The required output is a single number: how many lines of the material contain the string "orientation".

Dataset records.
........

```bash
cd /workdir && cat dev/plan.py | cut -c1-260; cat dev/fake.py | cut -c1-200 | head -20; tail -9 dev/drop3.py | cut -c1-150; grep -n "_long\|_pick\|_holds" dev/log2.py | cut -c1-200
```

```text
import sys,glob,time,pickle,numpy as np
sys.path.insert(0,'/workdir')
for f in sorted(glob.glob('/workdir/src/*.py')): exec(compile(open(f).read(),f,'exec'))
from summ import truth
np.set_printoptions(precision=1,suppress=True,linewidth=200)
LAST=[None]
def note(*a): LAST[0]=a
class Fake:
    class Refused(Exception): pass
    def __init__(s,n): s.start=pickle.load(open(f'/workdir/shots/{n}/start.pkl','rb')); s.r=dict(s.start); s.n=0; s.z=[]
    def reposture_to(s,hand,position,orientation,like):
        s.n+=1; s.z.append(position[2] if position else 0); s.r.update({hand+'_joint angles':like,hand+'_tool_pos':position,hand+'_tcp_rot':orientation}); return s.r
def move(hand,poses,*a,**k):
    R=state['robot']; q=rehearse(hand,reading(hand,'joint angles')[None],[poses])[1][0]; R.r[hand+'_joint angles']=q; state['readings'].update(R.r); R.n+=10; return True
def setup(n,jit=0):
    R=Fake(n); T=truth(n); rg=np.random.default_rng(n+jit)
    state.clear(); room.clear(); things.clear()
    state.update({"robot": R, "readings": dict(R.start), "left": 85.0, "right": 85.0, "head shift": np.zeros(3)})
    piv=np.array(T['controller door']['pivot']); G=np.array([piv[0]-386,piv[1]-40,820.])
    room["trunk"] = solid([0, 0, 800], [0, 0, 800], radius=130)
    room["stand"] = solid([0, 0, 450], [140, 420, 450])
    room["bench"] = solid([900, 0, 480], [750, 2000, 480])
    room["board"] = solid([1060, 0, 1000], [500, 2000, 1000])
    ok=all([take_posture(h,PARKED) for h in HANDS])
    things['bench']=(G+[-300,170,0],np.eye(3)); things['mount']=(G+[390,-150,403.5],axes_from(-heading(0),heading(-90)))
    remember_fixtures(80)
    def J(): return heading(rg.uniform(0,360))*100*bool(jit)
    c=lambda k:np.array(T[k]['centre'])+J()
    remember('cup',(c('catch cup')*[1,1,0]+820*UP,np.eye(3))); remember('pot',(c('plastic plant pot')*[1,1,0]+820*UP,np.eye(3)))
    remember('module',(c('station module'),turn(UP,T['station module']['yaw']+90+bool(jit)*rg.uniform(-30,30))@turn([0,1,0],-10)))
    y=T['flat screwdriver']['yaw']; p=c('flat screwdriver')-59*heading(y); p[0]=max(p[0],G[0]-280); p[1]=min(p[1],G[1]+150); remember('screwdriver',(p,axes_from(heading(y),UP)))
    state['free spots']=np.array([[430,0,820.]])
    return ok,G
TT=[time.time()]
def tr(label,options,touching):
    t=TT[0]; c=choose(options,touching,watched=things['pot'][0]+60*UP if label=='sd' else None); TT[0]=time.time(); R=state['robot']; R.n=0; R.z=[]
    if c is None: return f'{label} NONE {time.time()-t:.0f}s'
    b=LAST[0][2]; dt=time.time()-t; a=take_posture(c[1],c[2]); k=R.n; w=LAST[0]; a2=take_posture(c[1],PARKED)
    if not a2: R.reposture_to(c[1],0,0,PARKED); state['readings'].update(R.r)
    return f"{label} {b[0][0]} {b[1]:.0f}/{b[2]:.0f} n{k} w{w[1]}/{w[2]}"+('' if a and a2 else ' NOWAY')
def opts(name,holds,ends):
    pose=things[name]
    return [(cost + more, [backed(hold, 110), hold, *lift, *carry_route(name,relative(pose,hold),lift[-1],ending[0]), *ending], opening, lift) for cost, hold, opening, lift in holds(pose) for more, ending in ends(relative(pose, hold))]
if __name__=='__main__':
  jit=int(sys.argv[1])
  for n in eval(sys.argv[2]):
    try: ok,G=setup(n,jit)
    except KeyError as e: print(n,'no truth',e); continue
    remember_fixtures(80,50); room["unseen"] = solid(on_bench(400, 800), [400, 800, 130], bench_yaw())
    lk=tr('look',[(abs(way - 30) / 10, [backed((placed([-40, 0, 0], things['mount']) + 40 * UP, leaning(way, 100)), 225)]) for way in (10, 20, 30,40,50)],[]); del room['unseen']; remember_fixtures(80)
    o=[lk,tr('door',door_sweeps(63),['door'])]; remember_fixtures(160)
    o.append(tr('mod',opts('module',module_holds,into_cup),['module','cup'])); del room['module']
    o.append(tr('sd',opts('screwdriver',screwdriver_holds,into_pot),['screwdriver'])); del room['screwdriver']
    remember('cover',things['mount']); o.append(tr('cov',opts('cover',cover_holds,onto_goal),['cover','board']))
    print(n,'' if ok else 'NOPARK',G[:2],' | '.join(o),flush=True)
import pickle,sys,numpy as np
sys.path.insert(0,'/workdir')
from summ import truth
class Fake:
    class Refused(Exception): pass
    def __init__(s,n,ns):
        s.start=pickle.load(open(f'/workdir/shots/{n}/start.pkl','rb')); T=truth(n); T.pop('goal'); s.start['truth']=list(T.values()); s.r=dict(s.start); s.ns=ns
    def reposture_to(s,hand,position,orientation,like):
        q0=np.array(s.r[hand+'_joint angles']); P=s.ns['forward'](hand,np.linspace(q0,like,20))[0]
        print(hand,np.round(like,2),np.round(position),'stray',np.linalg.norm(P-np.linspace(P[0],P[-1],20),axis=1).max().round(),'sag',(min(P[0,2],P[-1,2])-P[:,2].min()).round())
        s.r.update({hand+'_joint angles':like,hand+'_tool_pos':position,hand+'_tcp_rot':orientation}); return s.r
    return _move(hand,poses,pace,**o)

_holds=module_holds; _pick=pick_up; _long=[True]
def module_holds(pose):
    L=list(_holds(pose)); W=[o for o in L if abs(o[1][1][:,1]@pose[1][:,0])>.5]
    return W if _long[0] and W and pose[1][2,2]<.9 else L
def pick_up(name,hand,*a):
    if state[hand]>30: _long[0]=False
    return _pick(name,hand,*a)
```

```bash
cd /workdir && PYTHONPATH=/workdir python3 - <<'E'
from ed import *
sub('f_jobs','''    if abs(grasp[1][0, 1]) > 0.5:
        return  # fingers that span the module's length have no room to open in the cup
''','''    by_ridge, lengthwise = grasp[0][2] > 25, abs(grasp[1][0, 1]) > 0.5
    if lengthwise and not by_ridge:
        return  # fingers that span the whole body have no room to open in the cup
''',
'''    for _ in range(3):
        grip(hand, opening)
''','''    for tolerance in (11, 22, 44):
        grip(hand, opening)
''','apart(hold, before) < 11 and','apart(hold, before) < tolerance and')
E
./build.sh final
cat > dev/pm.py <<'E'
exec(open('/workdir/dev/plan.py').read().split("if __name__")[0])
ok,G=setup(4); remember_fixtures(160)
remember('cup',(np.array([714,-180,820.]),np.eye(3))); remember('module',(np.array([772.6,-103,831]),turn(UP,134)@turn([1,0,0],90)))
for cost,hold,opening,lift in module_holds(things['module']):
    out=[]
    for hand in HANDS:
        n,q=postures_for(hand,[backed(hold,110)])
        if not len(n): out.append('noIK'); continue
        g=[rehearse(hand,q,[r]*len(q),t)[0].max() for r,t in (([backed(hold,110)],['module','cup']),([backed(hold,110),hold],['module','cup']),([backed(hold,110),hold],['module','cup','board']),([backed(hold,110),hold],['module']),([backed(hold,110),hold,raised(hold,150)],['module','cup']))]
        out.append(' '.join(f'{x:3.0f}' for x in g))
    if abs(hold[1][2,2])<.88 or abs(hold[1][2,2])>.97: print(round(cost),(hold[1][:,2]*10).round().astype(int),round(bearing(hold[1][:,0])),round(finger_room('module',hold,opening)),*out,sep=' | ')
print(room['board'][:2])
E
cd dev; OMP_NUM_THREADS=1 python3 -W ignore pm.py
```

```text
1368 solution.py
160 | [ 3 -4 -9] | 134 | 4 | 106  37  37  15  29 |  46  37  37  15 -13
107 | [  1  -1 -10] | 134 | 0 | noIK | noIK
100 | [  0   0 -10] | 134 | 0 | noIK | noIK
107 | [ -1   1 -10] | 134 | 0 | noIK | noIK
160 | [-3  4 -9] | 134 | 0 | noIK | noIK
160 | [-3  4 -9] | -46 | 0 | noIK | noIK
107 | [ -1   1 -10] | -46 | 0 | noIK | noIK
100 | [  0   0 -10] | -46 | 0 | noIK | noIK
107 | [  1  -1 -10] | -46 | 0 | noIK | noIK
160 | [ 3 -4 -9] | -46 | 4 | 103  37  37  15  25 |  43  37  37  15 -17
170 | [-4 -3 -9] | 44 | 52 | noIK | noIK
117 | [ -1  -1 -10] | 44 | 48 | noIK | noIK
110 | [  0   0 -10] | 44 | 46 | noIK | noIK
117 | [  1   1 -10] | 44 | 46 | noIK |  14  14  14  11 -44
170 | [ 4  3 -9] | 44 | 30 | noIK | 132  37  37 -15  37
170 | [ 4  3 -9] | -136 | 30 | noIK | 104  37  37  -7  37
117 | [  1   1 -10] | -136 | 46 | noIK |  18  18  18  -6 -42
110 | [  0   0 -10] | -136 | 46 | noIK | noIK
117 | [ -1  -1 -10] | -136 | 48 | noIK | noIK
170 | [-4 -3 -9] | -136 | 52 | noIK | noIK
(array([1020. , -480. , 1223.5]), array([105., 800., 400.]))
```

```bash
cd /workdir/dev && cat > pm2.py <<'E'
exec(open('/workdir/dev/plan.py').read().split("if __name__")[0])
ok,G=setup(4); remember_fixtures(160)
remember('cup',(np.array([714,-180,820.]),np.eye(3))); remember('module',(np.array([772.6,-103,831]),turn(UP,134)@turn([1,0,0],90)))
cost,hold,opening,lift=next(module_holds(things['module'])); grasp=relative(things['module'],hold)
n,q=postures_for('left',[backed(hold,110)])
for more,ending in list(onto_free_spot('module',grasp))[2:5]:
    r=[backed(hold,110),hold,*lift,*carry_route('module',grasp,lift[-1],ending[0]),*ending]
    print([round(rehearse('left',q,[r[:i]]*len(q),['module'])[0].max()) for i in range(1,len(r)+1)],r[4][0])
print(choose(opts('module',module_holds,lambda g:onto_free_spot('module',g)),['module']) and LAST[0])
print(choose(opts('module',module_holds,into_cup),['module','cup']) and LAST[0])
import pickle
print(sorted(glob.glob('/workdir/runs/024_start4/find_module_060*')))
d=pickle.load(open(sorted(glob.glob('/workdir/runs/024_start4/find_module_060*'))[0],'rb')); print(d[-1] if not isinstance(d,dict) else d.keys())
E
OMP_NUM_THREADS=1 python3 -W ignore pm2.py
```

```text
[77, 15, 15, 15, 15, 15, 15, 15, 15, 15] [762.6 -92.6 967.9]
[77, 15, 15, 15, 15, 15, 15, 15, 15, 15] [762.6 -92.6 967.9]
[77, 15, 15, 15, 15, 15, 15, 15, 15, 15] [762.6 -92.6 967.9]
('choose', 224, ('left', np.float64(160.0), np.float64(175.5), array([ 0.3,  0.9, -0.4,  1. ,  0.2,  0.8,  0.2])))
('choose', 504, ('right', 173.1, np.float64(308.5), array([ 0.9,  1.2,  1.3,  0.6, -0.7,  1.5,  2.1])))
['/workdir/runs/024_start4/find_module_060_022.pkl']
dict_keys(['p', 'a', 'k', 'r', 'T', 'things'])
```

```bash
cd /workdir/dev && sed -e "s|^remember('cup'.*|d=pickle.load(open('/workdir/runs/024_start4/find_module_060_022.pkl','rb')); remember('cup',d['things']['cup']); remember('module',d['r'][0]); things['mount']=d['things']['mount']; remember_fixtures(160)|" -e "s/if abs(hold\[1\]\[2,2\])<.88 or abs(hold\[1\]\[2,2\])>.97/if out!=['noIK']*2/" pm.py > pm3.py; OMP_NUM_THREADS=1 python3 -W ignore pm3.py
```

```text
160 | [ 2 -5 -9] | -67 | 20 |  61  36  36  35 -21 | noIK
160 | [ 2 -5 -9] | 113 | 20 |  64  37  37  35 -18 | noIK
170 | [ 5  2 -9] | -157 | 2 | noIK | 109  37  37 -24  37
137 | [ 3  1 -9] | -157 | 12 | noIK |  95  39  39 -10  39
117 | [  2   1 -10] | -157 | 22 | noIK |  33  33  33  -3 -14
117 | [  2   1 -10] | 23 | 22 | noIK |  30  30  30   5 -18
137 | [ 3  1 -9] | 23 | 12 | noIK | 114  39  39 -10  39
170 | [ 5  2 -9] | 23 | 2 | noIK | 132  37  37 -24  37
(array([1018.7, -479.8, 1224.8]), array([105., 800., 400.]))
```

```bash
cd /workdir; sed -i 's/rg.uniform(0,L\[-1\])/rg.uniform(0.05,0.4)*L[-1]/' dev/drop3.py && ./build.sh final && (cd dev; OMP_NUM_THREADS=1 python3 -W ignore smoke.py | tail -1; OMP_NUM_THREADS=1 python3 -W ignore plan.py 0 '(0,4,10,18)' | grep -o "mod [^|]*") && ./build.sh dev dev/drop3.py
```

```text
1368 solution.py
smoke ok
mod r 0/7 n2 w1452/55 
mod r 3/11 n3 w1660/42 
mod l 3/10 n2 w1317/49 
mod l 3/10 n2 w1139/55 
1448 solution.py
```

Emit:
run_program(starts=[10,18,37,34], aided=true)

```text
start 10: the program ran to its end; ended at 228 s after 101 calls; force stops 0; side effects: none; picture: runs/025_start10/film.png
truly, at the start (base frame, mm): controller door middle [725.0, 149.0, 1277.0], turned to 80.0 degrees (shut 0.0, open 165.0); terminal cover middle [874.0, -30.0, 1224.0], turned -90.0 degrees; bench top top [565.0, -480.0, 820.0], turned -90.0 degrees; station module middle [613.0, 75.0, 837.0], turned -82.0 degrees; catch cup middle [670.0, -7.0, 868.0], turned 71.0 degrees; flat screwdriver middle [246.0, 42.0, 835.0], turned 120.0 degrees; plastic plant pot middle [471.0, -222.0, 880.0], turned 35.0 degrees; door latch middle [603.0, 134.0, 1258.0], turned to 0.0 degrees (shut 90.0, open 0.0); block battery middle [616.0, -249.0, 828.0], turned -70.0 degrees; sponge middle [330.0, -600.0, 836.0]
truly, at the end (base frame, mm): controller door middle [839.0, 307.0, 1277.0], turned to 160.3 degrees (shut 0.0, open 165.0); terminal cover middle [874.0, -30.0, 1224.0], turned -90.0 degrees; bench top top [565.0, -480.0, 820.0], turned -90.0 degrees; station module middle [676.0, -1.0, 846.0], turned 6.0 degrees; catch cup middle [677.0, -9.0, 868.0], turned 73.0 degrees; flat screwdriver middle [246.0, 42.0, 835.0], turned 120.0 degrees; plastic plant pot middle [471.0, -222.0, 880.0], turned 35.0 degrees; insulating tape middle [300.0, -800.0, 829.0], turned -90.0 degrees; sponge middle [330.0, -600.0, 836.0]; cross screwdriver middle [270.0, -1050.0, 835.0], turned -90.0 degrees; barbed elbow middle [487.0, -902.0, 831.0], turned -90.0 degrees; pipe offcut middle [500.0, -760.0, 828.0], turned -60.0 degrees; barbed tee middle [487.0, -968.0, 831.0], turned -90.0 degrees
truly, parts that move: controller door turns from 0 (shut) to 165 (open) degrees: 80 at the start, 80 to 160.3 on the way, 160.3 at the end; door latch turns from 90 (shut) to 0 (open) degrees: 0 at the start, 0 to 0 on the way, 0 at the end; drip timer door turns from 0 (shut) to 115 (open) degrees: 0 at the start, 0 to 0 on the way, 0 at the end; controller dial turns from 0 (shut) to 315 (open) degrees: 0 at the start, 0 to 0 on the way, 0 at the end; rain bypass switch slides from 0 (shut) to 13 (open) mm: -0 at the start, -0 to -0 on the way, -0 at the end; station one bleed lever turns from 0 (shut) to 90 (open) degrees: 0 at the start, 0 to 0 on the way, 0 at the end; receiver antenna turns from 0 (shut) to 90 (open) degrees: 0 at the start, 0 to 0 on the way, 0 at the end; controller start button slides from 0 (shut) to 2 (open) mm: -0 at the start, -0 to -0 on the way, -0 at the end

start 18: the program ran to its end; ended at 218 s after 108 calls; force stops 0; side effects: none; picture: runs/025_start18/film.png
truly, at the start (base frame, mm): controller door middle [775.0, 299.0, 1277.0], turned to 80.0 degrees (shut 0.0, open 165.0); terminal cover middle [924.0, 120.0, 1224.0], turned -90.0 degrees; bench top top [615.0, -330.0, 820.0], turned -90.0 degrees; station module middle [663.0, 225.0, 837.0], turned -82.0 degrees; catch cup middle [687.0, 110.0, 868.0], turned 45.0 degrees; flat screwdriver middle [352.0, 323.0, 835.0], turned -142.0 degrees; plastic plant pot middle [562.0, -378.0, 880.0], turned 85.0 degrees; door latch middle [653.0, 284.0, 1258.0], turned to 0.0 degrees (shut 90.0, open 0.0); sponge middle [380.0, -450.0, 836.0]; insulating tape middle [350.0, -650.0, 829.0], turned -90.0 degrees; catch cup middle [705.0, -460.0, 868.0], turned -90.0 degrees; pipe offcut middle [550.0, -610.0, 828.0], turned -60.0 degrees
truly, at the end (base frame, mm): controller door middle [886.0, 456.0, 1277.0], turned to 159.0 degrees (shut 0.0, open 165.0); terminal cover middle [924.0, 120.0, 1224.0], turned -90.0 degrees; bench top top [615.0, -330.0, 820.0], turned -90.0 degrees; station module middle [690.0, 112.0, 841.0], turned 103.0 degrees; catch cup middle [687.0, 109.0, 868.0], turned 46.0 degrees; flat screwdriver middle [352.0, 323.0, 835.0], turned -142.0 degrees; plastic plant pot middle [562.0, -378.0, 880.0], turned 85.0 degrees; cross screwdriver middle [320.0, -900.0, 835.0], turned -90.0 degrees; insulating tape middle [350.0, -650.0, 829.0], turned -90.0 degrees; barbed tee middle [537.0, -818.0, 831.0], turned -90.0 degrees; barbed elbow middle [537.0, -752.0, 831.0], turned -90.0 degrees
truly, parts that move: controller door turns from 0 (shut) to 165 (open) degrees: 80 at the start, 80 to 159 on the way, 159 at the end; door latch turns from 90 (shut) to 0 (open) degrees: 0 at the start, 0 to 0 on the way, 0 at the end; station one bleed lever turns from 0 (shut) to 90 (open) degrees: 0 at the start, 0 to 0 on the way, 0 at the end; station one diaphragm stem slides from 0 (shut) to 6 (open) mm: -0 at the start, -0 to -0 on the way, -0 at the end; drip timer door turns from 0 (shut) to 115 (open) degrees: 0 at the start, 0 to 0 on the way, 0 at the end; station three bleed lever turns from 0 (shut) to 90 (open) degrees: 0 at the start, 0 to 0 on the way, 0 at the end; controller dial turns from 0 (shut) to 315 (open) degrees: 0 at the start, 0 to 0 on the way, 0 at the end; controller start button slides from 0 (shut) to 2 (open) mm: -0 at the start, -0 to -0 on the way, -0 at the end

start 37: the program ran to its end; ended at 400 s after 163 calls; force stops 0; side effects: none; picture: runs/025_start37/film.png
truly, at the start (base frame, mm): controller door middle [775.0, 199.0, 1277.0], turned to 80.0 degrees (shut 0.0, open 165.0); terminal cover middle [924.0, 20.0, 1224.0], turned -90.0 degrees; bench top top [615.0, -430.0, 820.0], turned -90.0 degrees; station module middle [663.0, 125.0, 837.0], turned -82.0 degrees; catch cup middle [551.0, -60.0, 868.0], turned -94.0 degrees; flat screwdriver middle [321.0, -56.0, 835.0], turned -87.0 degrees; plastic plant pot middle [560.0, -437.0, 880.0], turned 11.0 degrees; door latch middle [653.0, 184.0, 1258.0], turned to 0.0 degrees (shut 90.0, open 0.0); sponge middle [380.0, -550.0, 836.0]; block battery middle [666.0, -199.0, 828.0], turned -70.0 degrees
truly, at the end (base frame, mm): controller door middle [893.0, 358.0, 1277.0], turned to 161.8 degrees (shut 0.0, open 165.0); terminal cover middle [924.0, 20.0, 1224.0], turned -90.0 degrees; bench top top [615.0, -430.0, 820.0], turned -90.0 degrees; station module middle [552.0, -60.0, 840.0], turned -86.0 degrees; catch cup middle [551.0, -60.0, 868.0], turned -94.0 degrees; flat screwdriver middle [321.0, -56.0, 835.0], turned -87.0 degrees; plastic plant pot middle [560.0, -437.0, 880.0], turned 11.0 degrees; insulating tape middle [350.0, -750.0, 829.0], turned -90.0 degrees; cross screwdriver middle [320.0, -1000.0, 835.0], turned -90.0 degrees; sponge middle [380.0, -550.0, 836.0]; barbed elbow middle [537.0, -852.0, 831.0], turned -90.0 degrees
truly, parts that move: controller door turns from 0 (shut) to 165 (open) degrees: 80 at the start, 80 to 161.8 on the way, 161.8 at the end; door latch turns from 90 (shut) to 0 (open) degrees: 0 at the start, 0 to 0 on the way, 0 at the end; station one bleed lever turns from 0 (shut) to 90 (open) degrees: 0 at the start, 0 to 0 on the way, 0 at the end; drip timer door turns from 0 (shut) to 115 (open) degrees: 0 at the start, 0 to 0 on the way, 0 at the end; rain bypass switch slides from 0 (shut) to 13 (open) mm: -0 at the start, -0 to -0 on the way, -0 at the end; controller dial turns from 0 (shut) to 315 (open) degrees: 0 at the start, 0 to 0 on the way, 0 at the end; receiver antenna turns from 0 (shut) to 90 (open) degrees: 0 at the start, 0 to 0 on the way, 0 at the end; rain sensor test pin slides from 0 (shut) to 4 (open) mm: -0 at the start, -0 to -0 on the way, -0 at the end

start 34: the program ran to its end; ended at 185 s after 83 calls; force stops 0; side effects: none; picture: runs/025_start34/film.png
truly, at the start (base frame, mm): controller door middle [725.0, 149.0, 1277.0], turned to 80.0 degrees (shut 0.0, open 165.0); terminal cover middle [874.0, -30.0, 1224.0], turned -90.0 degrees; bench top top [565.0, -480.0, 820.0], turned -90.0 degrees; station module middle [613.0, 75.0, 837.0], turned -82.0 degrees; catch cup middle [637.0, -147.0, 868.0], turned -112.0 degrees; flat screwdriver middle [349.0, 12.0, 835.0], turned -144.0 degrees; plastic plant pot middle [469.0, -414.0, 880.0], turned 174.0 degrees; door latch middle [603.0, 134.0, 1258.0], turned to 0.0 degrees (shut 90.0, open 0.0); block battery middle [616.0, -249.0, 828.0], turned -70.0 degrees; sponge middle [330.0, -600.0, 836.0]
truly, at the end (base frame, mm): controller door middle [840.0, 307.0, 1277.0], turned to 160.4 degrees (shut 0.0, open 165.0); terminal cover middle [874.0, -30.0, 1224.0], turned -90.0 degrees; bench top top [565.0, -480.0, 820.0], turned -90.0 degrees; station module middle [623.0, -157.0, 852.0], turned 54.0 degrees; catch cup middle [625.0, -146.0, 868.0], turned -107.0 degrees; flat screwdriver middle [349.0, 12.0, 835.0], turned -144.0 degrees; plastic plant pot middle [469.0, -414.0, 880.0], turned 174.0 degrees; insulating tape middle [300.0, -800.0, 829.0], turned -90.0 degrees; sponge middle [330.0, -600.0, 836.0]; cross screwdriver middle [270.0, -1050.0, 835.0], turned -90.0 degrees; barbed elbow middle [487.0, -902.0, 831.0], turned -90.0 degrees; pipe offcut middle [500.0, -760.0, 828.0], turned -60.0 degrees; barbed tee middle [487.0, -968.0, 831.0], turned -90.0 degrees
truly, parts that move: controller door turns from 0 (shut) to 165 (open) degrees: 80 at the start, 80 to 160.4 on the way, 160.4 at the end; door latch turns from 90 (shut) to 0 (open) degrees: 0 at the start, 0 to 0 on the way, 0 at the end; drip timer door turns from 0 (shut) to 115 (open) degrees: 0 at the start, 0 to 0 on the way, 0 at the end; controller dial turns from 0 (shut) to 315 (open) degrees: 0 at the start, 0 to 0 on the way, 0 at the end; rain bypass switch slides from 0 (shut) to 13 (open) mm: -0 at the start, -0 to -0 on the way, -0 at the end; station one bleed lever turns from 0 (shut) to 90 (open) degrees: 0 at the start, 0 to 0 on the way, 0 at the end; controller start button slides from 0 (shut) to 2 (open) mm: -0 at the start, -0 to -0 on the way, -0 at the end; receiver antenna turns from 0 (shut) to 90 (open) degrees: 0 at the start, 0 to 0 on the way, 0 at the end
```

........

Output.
4